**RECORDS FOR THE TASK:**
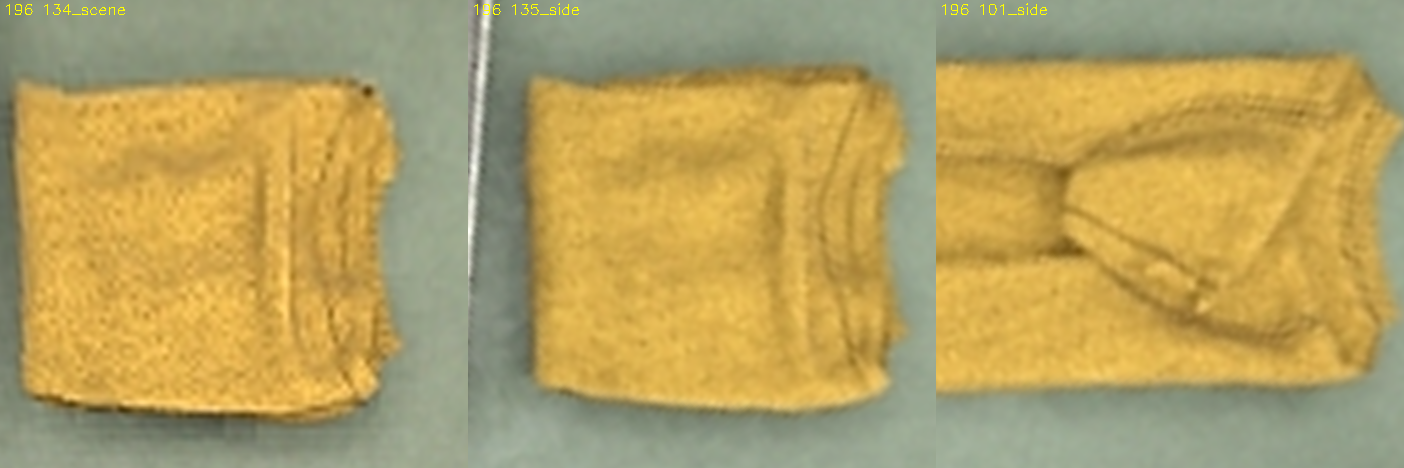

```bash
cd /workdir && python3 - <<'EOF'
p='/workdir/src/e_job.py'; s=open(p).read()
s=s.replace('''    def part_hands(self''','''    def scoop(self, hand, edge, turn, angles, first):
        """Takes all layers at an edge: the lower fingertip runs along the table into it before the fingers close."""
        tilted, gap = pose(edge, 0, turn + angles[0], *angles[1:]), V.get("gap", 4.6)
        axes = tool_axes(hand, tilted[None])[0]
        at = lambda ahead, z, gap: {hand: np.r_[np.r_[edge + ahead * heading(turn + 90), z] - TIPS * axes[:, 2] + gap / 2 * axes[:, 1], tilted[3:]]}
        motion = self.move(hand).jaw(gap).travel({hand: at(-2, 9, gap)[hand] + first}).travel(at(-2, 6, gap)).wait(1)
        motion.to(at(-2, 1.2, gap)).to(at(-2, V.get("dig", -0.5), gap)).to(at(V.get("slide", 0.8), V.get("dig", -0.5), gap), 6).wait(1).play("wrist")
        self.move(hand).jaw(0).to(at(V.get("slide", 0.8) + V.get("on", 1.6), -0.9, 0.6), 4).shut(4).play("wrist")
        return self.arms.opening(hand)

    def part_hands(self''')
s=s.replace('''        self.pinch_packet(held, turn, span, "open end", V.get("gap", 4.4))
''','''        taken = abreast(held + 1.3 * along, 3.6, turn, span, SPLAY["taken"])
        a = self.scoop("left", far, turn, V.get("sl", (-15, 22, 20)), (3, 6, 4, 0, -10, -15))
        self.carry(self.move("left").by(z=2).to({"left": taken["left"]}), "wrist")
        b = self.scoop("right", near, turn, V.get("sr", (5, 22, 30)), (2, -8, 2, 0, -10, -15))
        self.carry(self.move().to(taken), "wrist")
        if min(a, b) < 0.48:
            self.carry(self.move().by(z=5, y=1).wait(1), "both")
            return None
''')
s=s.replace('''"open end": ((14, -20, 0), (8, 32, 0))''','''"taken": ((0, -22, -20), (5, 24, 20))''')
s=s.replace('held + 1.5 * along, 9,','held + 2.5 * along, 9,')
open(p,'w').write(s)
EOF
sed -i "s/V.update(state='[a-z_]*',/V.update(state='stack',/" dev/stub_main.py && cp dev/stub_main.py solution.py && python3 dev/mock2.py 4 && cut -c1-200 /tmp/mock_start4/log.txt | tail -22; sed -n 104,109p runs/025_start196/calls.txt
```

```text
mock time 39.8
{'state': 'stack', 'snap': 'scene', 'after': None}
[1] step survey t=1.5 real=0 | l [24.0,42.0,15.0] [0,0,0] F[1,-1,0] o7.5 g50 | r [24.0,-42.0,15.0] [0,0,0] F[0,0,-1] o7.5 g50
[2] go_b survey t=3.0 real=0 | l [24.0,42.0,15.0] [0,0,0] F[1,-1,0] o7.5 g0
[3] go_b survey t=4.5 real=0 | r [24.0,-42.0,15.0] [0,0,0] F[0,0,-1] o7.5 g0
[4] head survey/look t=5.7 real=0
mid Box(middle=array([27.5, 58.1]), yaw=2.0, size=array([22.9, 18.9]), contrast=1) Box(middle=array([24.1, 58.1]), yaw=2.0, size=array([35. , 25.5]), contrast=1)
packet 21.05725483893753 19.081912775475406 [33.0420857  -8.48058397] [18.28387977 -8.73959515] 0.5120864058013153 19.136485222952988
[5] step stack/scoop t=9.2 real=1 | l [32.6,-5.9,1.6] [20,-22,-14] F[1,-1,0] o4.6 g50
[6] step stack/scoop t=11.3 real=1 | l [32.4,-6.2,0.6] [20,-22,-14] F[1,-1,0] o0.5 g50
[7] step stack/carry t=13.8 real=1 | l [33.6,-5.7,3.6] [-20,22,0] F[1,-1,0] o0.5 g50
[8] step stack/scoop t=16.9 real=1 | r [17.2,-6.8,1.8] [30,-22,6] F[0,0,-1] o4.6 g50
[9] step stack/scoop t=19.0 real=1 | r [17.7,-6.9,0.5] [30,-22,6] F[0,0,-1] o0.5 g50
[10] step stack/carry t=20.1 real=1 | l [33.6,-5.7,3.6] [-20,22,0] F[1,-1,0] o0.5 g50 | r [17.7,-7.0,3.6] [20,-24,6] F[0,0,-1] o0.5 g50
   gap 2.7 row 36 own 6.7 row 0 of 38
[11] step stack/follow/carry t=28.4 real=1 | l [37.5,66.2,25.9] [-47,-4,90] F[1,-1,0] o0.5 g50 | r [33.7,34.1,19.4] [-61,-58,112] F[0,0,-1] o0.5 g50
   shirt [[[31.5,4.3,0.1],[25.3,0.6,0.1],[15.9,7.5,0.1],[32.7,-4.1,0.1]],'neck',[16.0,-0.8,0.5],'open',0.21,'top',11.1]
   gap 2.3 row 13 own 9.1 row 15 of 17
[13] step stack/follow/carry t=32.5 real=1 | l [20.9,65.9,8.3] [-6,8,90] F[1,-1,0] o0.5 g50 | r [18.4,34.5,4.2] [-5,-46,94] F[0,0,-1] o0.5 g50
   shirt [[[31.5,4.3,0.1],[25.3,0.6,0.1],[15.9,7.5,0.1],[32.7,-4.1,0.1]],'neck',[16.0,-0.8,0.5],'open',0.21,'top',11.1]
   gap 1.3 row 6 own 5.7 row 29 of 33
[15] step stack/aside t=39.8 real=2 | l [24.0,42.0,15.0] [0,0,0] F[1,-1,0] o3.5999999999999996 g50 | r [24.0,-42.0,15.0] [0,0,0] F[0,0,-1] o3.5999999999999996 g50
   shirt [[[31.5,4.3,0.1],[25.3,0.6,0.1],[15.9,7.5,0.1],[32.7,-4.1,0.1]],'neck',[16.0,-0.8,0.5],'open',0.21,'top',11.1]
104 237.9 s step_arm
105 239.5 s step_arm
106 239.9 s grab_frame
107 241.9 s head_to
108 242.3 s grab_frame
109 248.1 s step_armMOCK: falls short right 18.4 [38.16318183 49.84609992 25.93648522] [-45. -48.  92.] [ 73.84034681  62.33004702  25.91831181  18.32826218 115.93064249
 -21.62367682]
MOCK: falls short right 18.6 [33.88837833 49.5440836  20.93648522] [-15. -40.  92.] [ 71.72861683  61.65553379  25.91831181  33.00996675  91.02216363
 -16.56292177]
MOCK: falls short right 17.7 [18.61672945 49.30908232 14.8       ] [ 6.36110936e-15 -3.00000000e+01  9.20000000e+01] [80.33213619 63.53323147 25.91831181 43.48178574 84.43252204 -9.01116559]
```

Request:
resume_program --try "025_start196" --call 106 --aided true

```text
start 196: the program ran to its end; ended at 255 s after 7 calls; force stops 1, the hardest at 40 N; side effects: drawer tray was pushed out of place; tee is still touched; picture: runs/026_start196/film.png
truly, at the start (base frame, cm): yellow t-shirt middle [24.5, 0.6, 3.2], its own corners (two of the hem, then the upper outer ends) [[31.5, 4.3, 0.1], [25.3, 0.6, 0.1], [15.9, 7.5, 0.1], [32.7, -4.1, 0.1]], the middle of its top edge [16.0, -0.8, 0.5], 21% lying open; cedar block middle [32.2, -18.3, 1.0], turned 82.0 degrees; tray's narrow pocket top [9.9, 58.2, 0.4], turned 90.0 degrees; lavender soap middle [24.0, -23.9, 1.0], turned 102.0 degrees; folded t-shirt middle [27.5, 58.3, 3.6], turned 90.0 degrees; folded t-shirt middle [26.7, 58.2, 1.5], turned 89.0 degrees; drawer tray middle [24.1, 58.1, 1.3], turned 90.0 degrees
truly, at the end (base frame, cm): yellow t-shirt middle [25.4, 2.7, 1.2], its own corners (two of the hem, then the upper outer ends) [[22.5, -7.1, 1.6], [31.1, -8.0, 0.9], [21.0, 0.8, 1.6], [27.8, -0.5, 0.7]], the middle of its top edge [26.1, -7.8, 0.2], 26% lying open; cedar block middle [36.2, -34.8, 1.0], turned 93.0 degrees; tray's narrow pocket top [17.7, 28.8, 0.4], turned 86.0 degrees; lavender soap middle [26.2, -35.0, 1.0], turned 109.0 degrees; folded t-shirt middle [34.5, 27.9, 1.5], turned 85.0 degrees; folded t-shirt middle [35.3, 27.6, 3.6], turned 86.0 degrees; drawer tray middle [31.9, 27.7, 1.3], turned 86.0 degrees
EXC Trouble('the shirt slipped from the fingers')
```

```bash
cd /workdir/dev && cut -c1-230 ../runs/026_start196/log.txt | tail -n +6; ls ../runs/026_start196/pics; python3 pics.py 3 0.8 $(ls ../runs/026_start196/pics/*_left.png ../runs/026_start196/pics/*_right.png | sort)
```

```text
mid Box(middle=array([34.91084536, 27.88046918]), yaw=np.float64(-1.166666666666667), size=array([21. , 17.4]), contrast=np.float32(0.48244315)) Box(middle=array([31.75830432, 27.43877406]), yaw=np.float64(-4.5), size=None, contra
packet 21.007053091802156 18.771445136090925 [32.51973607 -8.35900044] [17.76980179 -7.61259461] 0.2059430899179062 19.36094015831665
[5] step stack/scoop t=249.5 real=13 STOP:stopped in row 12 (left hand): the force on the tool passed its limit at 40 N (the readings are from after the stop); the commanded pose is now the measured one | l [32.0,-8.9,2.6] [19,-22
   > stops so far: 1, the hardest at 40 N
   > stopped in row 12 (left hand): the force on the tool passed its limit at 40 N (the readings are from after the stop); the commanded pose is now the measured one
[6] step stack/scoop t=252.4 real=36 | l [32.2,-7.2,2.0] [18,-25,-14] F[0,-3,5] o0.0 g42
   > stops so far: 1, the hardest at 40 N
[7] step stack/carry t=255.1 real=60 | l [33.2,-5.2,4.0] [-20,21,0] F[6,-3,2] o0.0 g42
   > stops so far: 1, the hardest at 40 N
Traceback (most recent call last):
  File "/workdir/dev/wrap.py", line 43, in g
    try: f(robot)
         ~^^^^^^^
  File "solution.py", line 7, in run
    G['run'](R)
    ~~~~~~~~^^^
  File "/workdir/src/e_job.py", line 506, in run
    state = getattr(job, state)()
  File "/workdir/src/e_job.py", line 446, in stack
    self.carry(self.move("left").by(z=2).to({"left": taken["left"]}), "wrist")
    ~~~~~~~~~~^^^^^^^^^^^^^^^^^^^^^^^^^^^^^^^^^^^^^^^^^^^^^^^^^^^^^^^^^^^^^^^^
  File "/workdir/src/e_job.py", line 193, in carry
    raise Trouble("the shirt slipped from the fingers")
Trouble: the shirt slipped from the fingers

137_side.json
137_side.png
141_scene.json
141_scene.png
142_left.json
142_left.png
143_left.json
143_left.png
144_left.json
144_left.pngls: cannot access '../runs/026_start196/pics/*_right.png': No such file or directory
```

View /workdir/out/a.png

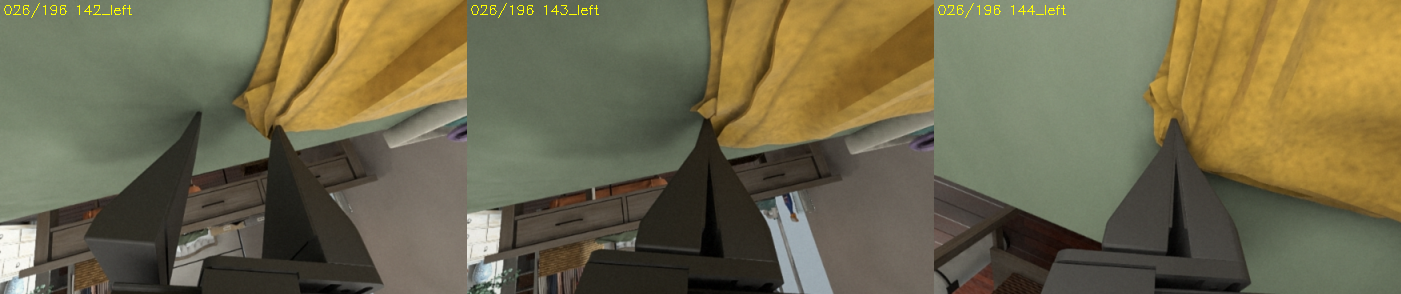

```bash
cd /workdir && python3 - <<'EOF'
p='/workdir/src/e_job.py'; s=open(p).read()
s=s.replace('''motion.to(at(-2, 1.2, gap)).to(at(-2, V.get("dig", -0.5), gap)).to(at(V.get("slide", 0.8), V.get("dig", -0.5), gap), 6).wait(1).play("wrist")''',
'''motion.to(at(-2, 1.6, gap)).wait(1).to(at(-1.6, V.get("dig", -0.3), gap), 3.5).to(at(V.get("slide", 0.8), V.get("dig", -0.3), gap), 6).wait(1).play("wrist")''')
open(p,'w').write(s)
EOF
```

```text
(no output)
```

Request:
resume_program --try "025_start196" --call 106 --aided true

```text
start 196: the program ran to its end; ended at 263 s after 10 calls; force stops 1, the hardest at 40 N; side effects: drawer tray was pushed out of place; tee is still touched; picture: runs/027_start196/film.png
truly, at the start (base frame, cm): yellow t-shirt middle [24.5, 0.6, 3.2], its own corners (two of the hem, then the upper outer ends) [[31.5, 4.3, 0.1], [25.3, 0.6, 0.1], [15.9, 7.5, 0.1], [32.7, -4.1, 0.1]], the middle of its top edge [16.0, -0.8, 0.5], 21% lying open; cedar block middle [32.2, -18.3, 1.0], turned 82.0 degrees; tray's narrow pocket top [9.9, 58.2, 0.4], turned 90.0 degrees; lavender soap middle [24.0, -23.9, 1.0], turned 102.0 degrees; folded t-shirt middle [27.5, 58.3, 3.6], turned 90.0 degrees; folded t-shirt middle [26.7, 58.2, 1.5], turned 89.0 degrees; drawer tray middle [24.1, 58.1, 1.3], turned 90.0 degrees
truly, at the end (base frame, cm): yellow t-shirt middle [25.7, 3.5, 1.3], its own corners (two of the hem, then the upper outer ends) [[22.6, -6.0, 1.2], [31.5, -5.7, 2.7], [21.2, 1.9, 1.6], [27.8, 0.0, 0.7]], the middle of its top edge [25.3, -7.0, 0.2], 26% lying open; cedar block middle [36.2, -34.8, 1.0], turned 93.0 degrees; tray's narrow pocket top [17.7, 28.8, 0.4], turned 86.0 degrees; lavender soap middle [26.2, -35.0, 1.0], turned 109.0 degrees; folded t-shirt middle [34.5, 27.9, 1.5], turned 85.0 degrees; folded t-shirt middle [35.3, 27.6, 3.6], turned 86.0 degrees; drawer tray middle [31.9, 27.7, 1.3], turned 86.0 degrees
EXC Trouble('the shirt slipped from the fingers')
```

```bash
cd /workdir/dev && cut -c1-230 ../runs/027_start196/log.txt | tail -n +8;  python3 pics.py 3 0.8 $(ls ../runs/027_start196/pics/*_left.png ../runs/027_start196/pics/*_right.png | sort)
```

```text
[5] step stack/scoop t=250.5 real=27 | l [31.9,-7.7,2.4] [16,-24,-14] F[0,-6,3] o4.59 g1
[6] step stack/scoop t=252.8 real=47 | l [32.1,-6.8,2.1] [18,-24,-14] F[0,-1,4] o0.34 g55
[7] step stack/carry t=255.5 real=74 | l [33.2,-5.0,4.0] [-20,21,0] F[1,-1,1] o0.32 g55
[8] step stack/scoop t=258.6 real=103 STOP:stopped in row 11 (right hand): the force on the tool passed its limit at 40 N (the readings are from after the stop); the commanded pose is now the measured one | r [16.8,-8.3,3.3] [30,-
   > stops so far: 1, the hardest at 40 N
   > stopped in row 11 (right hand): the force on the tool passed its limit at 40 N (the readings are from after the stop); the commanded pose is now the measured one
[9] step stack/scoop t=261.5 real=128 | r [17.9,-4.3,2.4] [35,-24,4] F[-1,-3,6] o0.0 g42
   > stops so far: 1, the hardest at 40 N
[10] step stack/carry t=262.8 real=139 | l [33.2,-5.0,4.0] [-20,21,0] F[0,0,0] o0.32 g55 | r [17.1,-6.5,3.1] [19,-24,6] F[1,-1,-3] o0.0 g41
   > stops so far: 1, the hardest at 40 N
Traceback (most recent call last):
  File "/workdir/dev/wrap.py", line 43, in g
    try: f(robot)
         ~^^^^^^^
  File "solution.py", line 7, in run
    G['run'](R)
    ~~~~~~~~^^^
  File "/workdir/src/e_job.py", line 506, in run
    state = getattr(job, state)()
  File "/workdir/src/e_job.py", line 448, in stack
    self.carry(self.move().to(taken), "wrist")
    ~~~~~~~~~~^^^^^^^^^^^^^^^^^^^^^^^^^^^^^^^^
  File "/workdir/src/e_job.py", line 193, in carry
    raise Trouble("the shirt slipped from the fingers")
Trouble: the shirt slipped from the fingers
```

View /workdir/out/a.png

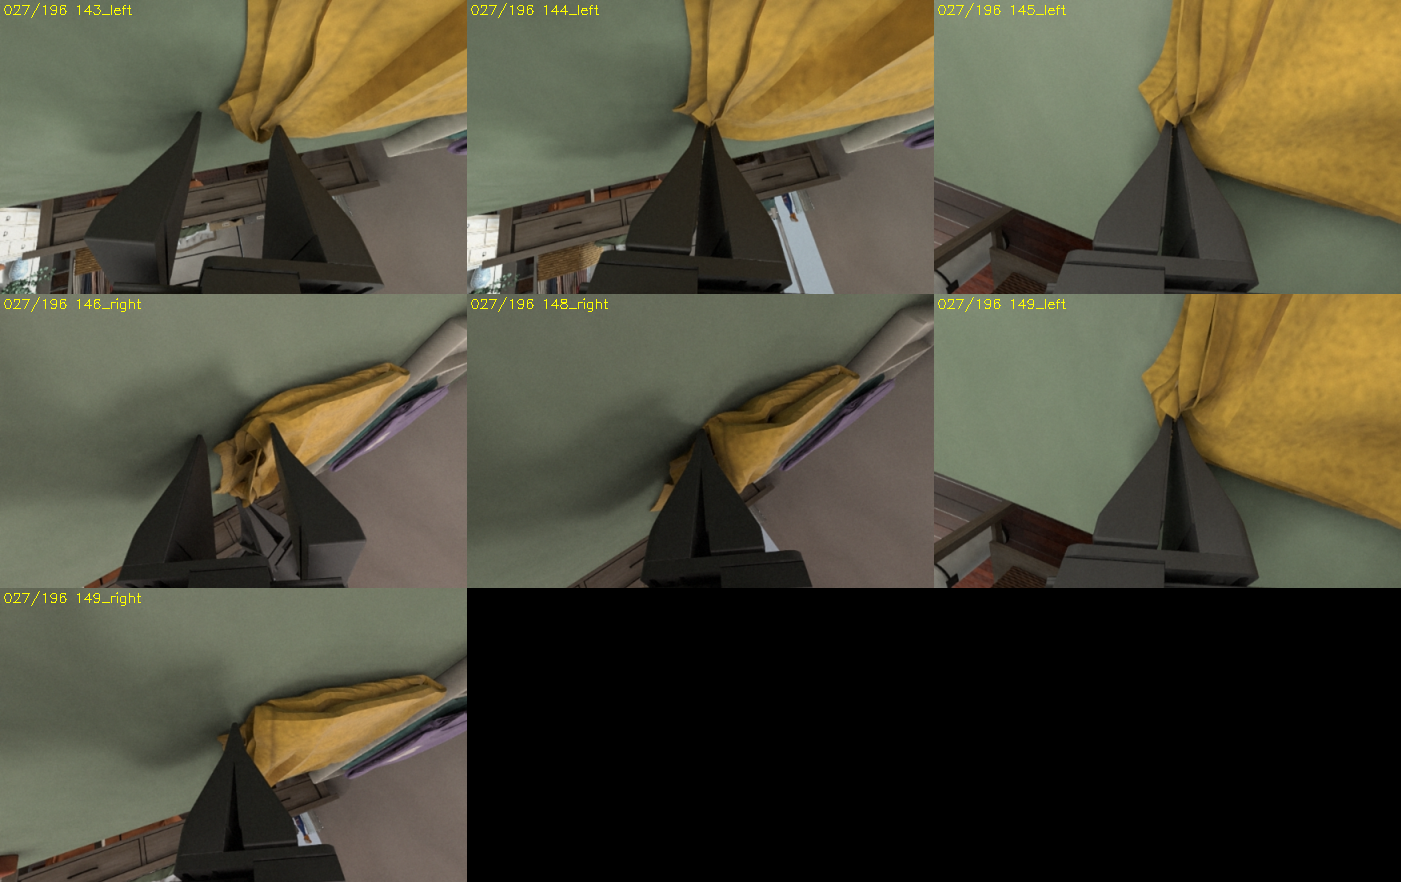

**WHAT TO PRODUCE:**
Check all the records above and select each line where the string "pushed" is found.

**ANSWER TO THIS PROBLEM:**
start 196: the program ran to its end; ended at 255 s after 7 calls; force stops 1, the hardest at 40 N; side effects: drawer tray was pushed out of place; tee is still touched; picture: runs/026_start196/film.png
start 196: the program ran to its end; ended at 263 s after 10 calls; force stops 1, the hardest at 40 N; side effects: drawer tray was pushed out of place; tee is still touched; picture: runs/027_start196/film.png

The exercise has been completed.